Muchos de los que vamos debajo de una túnica, debajo del paso, o quizá todos, reconocemos el ambiente festivo que se respira en las calles del centro y que henos vivido y disfrutado en primera persona, pero hoy no hemos elegido ese ambiente, hoy hemos elegido mantenernos en silencio en medio del ruido, intentar mantenernos en la presencia del Señor durante apenas un par de horas con nuestros problemas y nuestras penas, nuestras debilidades y miserias, también con nuestros proyectos, nuestras ilusiones y esperanzas. En nuestras mente aquéllos que se fueron, pero también aquéllos que siguen a nuestro lado y a los que queremos.

Una vez llegamos de vuelta a la Ermita, sabemos que llega el momento en el que la emoción aviva al alma y, entre la oración y el canto, se realiza el descendimiento del cuerpo inerte del Cristo del Calvario. No es espectacular, no es algo que inunde los sentidos, tal y como estamos acostumbrados a día de hoy. Al contrario, es un acto sobrio, sereno, profundo, plásticamente bello y sobrecogedor para aquéllos que hemos tenido la suerte de poder realizarlo y haber tenido en nuestras manos el peso del Señor. Los recuerdos brotan.
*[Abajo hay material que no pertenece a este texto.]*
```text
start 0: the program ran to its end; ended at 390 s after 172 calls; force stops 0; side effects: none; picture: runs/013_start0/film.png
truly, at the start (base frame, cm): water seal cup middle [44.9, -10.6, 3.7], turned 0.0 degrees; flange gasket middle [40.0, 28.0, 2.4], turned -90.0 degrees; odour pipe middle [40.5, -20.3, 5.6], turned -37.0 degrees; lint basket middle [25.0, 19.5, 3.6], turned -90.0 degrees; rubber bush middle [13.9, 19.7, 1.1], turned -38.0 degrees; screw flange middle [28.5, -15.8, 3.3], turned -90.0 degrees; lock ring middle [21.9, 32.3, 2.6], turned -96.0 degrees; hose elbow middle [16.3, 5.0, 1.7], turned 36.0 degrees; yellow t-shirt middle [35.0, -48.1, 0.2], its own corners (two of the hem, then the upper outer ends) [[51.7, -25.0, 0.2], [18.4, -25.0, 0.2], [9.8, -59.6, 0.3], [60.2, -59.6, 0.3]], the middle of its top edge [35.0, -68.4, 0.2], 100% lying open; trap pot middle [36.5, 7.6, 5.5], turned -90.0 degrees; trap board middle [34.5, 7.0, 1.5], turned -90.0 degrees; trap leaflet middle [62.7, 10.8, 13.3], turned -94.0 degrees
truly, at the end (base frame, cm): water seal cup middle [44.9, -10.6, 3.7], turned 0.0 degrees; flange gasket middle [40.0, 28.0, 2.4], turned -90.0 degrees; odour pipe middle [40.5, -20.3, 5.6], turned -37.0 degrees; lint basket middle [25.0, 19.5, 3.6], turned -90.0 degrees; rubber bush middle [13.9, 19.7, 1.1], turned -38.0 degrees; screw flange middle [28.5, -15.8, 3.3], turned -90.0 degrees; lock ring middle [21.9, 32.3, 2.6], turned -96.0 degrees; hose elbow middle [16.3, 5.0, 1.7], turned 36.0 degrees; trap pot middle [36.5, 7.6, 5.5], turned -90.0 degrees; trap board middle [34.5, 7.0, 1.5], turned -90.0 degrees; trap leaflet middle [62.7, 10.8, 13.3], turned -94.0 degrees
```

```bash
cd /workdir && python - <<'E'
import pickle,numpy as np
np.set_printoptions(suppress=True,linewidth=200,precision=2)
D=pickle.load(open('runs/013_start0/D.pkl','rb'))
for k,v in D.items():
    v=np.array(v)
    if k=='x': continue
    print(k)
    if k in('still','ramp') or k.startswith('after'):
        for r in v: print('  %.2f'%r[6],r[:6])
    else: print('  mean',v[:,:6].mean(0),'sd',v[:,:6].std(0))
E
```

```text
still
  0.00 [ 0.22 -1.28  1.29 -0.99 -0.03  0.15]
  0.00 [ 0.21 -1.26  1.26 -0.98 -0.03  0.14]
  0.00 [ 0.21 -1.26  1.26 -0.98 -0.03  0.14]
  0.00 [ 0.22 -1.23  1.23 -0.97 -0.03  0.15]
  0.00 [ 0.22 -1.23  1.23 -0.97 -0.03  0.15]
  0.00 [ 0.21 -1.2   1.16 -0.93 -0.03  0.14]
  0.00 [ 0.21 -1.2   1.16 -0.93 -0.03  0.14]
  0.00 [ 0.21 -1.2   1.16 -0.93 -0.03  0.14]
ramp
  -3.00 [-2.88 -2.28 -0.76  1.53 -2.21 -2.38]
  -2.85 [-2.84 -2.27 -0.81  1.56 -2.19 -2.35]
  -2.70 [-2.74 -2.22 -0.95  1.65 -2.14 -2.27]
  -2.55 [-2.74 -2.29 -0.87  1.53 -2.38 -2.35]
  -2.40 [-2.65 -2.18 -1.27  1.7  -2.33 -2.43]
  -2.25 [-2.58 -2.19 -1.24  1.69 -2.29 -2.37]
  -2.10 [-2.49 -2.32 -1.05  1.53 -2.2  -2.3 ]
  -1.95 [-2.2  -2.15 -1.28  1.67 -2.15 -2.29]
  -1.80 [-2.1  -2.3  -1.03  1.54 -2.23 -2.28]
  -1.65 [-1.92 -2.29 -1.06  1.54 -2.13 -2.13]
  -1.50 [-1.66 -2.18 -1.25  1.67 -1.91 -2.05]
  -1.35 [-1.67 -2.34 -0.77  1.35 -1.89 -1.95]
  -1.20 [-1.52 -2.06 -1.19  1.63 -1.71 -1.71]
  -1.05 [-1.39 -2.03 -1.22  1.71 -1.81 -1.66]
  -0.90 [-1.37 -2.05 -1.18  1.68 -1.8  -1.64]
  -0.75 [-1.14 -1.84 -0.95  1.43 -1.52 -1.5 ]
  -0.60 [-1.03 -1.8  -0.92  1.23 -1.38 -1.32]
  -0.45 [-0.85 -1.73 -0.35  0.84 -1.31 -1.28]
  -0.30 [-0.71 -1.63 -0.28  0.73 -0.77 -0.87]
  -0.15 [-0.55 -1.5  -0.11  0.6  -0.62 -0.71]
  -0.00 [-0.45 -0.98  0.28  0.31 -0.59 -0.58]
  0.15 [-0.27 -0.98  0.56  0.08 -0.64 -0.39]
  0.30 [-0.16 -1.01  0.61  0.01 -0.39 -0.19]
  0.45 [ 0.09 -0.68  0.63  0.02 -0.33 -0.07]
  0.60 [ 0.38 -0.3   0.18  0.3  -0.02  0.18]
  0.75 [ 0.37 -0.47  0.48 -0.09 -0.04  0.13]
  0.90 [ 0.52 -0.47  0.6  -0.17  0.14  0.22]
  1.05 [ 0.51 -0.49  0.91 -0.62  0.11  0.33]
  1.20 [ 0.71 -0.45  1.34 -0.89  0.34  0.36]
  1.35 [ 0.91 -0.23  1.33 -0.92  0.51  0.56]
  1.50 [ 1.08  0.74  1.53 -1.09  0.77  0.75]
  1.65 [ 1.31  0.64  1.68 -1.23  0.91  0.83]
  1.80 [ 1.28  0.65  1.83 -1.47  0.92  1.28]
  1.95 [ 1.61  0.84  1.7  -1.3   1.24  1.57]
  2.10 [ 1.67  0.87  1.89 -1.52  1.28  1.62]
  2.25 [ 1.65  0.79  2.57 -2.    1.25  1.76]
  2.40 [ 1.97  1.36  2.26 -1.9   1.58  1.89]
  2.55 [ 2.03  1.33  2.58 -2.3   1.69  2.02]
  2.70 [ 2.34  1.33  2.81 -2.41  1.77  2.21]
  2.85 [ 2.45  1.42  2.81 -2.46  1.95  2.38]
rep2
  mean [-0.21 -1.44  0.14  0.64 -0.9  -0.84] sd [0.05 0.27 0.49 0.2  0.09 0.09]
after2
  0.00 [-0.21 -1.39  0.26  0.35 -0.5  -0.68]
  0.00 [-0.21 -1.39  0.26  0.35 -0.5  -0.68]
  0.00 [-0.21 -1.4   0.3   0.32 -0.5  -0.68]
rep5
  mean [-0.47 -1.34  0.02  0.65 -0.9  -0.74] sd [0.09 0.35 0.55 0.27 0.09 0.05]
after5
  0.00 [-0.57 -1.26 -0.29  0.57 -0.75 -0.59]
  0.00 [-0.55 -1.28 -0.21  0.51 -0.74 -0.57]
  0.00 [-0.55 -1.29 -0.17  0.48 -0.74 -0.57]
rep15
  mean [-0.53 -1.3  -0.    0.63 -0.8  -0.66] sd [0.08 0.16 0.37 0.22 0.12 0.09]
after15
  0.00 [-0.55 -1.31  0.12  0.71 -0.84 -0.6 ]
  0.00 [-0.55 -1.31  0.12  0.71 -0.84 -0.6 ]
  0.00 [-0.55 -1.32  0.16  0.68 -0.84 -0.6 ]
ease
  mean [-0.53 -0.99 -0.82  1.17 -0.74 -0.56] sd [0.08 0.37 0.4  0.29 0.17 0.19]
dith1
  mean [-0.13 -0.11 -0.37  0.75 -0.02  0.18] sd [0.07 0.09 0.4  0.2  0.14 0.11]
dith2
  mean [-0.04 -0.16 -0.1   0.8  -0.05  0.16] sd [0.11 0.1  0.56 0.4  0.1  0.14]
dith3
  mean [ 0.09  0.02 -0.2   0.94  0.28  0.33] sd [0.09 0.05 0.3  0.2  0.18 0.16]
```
El acto concluye, el sacerdote bendice y despide. El silencio se rompe, pero no mucho. Cada cosa a su sitio, al fin y al cabo todos sabemos lo que hay que hacer, lo que cada uno tenemos que hacer.

Antes de marcharnos cada uno a nuestra casa, todos buscamos un instante para contemplar muy de cerca el rostro del Cristo en la urna de plata en la que mañana recorrerá de nuevo las calles en lo alto de unas preciosas andas de madera que ahora no impiden estar cara a cara con Él.

Y se acaba, otro año más por unos momentos te sientes parte de una gran familia que siente como tú, que vive la fe como tú, que reza como tú y que sabe que, de nuevo, formas con ellos parte de “Los Moraos”.